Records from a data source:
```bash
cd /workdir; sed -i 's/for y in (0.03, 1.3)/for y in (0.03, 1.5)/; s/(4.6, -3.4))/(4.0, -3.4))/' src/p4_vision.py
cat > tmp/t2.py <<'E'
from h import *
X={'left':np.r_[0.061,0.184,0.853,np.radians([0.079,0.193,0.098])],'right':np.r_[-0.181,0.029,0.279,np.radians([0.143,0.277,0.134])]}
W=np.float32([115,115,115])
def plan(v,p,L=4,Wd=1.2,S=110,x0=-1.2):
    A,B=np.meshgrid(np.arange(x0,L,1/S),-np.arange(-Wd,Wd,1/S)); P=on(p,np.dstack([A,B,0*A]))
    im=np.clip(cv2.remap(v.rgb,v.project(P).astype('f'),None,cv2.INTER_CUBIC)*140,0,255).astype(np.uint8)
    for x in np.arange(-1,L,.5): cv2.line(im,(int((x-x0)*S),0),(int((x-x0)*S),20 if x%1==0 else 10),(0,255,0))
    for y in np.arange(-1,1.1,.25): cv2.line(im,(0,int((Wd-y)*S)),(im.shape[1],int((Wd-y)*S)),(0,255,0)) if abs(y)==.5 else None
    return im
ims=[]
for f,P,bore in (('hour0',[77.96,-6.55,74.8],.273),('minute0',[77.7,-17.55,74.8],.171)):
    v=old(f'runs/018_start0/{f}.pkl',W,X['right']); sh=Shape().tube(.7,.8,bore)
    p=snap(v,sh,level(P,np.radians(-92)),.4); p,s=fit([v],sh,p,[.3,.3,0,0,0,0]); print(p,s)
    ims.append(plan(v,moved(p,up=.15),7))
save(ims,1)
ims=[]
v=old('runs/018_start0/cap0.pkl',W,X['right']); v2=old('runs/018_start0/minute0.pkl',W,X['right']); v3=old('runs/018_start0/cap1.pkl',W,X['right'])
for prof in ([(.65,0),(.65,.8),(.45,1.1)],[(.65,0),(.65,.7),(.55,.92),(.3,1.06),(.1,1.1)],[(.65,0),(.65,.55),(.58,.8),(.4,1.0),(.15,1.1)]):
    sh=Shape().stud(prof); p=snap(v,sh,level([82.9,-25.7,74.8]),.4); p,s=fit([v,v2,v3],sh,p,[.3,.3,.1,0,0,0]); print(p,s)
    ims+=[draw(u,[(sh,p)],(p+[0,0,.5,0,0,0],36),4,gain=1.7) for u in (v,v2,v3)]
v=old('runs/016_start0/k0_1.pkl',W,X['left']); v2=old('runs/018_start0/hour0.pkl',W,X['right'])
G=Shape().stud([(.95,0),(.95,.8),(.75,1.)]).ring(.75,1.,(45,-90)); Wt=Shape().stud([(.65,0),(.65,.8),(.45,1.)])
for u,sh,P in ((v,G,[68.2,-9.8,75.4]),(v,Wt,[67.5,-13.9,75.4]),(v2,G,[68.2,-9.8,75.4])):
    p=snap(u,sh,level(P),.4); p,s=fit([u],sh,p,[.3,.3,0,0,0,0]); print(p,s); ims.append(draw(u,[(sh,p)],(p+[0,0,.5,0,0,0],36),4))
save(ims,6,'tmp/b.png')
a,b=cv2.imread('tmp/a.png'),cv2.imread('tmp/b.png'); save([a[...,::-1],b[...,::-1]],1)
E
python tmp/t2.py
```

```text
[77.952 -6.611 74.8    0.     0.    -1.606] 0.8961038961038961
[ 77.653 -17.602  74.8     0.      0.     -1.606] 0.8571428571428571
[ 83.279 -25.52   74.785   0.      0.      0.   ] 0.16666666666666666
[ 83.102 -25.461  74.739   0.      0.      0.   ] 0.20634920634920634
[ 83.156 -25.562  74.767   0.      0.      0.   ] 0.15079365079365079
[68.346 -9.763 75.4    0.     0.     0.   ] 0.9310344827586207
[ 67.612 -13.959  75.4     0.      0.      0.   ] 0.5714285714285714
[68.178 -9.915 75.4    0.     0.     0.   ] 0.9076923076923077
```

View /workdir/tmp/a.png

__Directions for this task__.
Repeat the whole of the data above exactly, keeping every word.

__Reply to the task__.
```bash
cd /workdir; sed -i 's/for y in (0.03, 1.3)/for y in (0.03, 1.5)/; s/(4.6, -3.4))/(4.0, -3.4))/' src/p4_vision.py
cat > tmp/t2.py <<'E'
from h import *
X={'left':np.r_[0.061,0.184,0.853,np.radians([0.079,0.193,0.098])],'right':np.r_[-0.181,0.029,0.279,np.radians([0.143,0.277,0.134])]}
W=np.float32([115,115,115])
def plan(v,p,L=4,Wd=1.2,S=110,x0=-1.2):
    A,B=np.meshgrid(np.arange(x0,L,1/S),-np.arange(-Wd,Wd,1/S)); P=on(p,np.dstack([A,B,0*A]))
    im=np.clip(cv2.remap(v.rgb,v.project(P).astype('f'),None,cv2.INTER_CUBIC)*140,0,255).astype(np.uint8)
    for x in np.arange(-1,L,.5): cv2.line(im,(int((x-x0)*S),0),(int((x-x0)*S),20 if x%1==0 else 10),(0,255,0))
    for y in np.arange(-1,1.1,.25): cv2.line(im,(0,int((Wd-y)*S)),(im.shape[1],int((Wd-y)*S)),(0,255,0)) if abs(y)==.5 else None
    return im
ims=[]
for f,P,bore in (('hour0',[77.96,-6.55,74.8],.273),('minute0',[77.7,-17.55,74.8],.171)):
    v=old(f'runs/018_start0/{f}.pkl',W,X['right']); sh=Shape().tube(.7,.8,bore)
    p=snap(v,sh,level(P,np.radians(-92)),.4); p,s=fit([v],sh,p,[.3,.3,0,0,0,0]); print(p,s)
    ims.append(plan(v,moved(p,up=.15),7))
save(ims,1)
ims=[]
v=old('runs/018_start0/cap0.pkl',W,X['right']); v2=old('runs/018_start0/minute0.pkl',W,X['right']); v3=old('runs/018_start0/cap1.pkl',W,X['right'])
for prof in ([(.65,0),(.65,.8),(.45,1.1)],[(.65,0),(.65,.7),(.55,.92),(.3,1.06),(.1,1.1)],[(.65,0),(.65,.55),(.58,.8),(.4,1.0),(.15,1.1)]):
    sh=Shape().stud(prof); p=snap(v,sh,level([82.9,-25.7,74.8]),.4); p,s=fit([v,v2,v3],sh,p,[.3,.3,.1,0,0,0]); print(p,s)
    ims+=[draw(u,[(sh,p)],(p+[0,0,.5,0,0,0],36),4,gain=1.7) for u in (v,v2,v3)]
v=old('runs/016_start0/k0_1.pkl',W,X['left']); v2=old('runs/018_start0/hour0.pkl',W,X['right'])
G=Shape().stud([(.95,0),(.95,.8),(.75,1.)]).ring(.75,1.,(45,-90)); Wt=Shape().stud([(.65,0),(.65,.8),(.45,1.)])
for u,sh,P in ((v,G,[68.2,-9.8,75.4]),(v,Wt,[67.5,-13.9,75.4]),(v2,G,[68.2,-9.8,75.4])):
    p=snap(u,sh,level(P),.4); p,s=fit([u],sh,p,[.3,.3,0,0,0,0]); print(p,s); ims.append(draw(u,[(sh,p)],(p+[0,0,.5,0,0,0],36),4))
save(ims,6,'tmp/b.png')
a,b=cv2.imread('tmp/a.png'),cv2.imread('tmp/b.png'); save([a[...,::-1],b[...,::-1]],1)
E
python tmp/t2.py
```

```text
[77.952 -6.611 74.8    0.     0.    -1.606] 0.8961038961038961
[ 77.653 -17.602  74.8     0.      0.     -1.606] 0.8571428571428571
[ 83.279 -25.52   74.785   0.      0.      0.   ] 0.16666666666666666
[ 83.102 -25.461  74.739   0.      0.      0.   ] 0.20634920634920634
[ 83.156 -25.562  74.767   0.      0.      0.   ] 0.15079365079365079
[68.346 -9.763 75.4    0.     0.     0.   ] 0.9310344827586207
[ 67.612 -13.959  75.4     0.      0.      0.   ] 0.5714285714285714
[68.178 -9.915 75.4    0.     0.     0.   ] 0.9076923076923077
```

View /workdir/tmp/a.png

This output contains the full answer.